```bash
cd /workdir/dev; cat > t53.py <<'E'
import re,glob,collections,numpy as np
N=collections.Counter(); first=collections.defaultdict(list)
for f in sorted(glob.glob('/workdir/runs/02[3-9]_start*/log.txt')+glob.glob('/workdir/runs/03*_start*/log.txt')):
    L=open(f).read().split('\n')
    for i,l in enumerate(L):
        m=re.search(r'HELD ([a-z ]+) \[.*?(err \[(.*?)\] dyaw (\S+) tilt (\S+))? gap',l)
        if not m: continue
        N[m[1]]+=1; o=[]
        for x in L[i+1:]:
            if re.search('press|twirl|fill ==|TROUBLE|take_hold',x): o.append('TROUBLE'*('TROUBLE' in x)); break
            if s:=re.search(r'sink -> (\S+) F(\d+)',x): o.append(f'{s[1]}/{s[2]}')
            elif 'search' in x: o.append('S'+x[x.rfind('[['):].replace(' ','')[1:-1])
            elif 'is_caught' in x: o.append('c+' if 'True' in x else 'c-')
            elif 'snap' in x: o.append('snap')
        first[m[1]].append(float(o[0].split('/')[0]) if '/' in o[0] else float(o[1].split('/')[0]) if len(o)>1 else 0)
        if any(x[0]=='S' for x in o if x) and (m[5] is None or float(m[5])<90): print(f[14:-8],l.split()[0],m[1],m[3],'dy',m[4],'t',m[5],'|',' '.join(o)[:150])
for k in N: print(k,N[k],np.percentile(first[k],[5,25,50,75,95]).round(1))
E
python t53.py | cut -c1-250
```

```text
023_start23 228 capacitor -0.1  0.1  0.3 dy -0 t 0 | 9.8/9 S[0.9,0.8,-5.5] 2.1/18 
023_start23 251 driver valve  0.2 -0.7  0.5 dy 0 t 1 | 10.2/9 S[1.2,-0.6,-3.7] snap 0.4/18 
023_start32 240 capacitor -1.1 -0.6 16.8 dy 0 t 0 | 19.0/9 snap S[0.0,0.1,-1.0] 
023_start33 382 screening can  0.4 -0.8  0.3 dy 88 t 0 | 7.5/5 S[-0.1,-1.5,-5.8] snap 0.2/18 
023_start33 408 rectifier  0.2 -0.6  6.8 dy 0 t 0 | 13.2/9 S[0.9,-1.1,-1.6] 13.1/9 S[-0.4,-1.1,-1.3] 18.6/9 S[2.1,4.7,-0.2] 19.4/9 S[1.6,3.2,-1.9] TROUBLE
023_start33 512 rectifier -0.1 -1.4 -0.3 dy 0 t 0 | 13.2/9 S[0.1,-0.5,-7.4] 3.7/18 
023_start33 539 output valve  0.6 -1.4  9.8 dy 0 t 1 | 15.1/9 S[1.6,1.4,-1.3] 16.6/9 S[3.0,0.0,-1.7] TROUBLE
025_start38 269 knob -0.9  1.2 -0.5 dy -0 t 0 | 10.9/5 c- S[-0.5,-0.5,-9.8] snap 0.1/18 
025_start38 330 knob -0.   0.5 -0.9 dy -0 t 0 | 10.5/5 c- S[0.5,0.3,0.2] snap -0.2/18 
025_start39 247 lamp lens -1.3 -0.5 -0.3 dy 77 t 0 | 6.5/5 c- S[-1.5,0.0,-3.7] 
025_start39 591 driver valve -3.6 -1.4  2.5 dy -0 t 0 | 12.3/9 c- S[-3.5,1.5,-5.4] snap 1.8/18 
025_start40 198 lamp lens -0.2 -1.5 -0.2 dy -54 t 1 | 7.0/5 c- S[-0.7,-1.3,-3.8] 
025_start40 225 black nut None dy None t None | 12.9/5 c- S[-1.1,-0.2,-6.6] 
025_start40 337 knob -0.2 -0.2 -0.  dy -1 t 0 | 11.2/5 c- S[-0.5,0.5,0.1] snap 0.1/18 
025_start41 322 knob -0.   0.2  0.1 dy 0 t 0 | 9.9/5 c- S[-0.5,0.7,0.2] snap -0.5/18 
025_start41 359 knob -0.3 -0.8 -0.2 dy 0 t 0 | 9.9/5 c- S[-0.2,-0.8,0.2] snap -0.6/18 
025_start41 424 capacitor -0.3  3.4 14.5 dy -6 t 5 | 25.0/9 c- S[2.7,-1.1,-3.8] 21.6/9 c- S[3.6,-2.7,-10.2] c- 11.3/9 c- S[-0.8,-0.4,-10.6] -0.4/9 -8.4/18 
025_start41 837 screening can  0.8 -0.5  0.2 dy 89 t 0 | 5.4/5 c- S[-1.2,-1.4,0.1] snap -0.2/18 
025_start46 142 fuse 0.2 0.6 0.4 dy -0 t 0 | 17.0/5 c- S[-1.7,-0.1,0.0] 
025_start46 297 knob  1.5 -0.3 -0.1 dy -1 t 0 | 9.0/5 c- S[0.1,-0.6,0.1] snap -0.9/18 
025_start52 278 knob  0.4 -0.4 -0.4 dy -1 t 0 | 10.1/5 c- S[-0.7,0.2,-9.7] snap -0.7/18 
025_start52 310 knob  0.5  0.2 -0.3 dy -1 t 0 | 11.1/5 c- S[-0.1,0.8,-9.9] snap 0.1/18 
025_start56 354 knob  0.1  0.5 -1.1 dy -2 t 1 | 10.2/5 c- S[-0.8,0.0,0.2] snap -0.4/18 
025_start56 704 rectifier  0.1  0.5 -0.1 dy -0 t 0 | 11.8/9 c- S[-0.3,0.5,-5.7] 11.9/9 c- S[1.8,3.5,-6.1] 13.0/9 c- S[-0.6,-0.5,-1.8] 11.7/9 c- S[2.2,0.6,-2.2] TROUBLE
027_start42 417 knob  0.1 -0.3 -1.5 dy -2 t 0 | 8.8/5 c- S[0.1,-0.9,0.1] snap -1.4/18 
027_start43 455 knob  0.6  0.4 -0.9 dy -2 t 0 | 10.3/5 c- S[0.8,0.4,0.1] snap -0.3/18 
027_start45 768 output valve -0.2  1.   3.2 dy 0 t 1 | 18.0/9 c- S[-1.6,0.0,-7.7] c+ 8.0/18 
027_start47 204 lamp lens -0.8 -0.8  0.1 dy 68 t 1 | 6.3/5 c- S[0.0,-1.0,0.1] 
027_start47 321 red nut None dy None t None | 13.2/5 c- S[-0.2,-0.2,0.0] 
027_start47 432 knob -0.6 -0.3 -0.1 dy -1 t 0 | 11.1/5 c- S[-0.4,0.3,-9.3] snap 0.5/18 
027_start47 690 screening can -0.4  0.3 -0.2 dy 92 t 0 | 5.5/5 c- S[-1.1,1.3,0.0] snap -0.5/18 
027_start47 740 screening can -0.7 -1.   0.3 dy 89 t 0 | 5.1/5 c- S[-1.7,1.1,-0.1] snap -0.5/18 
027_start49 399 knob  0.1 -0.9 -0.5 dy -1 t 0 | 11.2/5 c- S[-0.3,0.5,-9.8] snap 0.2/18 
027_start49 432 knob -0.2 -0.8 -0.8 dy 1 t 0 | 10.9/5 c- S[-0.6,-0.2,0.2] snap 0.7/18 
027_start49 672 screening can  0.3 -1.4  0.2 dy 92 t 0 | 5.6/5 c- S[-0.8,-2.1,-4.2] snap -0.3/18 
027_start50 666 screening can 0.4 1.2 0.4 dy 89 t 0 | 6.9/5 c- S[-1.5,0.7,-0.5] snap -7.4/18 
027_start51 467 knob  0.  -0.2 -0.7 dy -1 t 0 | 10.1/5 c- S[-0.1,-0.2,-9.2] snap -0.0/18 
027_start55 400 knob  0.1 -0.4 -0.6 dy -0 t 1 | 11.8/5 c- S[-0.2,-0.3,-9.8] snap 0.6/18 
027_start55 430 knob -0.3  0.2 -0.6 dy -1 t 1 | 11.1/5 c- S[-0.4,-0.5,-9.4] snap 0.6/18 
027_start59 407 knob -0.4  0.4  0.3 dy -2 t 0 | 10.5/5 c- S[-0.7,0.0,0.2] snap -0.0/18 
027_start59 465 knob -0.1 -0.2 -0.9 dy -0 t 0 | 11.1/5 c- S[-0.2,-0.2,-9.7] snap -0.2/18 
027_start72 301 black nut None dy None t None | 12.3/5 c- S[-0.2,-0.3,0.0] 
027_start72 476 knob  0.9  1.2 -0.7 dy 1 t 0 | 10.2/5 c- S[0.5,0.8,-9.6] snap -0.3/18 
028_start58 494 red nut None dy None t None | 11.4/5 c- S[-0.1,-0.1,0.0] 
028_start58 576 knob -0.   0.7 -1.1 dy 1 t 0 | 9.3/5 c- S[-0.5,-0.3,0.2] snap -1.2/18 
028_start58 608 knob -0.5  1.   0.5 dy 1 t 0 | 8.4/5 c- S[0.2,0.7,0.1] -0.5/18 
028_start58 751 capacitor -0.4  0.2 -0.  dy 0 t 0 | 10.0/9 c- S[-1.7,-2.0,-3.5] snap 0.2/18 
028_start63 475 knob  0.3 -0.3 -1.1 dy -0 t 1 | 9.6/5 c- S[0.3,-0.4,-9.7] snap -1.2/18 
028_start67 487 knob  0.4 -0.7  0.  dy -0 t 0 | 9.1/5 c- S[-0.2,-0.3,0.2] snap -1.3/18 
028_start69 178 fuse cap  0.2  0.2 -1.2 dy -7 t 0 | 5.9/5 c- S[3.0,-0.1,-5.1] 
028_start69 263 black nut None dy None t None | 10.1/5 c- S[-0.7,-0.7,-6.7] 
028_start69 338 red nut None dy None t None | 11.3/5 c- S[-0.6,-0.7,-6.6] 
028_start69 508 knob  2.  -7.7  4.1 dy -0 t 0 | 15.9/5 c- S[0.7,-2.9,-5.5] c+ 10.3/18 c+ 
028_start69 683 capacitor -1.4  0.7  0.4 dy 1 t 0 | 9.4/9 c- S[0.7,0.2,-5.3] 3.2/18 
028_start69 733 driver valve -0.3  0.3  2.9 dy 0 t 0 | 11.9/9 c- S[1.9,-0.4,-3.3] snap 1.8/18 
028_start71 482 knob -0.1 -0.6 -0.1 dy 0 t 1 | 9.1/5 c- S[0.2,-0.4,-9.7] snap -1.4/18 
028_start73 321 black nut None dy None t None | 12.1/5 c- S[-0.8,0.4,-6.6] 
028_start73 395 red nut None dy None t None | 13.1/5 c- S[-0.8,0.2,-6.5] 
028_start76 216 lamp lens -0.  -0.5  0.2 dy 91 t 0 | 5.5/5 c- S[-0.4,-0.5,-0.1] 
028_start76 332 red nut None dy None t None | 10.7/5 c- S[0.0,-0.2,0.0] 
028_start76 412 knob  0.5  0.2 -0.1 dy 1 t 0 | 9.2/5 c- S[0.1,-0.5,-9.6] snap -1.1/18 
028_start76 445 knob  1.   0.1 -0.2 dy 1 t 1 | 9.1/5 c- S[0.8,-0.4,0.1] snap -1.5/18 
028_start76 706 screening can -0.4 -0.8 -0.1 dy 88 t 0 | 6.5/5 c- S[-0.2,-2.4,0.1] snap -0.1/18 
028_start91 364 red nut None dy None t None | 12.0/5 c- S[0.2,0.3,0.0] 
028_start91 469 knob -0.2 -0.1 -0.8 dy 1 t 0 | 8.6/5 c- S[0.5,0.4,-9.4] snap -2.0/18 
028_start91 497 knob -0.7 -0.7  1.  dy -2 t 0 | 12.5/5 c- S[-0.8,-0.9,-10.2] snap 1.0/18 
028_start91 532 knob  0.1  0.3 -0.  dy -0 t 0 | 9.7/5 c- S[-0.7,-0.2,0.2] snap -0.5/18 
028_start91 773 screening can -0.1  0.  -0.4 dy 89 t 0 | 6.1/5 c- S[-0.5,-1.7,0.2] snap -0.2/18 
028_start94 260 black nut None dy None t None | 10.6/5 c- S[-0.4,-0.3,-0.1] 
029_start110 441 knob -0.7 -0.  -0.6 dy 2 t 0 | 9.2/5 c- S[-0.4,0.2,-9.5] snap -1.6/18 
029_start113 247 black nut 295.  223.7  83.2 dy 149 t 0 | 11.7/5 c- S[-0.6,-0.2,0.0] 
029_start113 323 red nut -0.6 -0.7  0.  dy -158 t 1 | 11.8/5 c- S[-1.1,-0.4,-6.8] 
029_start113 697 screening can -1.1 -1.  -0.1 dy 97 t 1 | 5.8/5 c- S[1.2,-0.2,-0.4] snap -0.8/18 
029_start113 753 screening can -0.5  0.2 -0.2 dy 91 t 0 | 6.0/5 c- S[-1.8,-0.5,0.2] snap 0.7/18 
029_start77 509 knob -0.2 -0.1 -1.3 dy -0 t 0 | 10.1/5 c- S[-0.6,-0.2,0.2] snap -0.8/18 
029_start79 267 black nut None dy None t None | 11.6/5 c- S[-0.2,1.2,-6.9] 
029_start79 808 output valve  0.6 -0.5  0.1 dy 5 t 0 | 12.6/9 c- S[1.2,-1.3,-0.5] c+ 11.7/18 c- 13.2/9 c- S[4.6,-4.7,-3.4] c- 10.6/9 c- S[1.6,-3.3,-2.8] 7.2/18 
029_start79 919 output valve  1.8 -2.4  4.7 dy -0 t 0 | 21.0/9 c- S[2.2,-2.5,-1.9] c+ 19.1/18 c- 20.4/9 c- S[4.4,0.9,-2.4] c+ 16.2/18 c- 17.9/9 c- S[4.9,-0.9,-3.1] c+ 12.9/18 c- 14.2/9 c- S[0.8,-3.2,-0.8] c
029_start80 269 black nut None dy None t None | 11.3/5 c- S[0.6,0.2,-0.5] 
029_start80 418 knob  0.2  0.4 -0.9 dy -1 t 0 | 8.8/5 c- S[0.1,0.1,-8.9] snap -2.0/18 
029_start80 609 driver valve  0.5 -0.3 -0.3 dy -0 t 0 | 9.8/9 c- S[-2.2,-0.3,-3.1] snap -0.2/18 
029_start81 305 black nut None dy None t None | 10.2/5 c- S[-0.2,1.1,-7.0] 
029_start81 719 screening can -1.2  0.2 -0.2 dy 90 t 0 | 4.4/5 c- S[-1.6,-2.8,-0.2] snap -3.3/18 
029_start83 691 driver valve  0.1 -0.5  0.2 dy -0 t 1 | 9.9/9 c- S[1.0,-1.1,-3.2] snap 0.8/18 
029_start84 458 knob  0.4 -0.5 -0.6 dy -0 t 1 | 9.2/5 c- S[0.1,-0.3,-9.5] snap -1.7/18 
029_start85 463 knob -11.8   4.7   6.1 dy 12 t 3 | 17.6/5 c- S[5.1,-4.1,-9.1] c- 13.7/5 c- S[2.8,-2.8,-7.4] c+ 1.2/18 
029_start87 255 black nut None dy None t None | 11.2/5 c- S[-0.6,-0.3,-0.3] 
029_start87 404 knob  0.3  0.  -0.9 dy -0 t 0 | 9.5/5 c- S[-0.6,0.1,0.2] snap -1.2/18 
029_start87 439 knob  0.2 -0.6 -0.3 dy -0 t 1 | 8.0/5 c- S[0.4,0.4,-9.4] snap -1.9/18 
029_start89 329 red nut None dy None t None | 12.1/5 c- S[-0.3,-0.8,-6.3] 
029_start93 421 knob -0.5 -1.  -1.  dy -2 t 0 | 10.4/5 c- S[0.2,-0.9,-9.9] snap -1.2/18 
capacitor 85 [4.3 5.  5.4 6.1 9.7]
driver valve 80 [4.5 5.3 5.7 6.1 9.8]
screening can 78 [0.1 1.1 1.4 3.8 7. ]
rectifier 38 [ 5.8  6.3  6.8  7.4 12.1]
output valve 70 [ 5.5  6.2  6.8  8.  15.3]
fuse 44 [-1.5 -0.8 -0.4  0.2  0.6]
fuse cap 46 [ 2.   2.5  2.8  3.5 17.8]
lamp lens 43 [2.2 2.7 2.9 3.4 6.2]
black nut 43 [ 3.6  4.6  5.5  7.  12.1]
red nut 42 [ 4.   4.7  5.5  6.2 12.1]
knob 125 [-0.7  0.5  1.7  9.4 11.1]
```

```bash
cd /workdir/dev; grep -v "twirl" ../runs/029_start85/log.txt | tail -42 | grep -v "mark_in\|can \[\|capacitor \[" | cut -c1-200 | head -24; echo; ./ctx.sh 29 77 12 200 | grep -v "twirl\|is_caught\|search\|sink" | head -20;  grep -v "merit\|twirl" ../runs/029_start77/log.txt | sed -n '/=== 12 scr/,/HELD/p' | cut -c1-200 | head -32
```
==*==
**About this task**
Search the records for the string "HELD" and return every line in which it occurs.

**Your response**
        m=re.search(r'HELD ([a-z ]+) \[.*?(err \[(.*?)\] dyaw (\S+) tilt (\S+))? gap',l)
cd /workdir/dev; grep -v "twirl" ../runs/029_start85/log.txt | tail -42 | grep -v "mark_in\|can \[\|capacitor \[" | cut -c1-200 | head -24; echo; ./ctx.sh 29 77 12 200 | grep -v "twirl\|is_caught\|search\|sink" | head -20;  grep -v "merit\|twirl" ../runs/029_start77/log.txt | sed -n '/=== 12 scr/,/HELD/p' | cut -c1-200 | head -32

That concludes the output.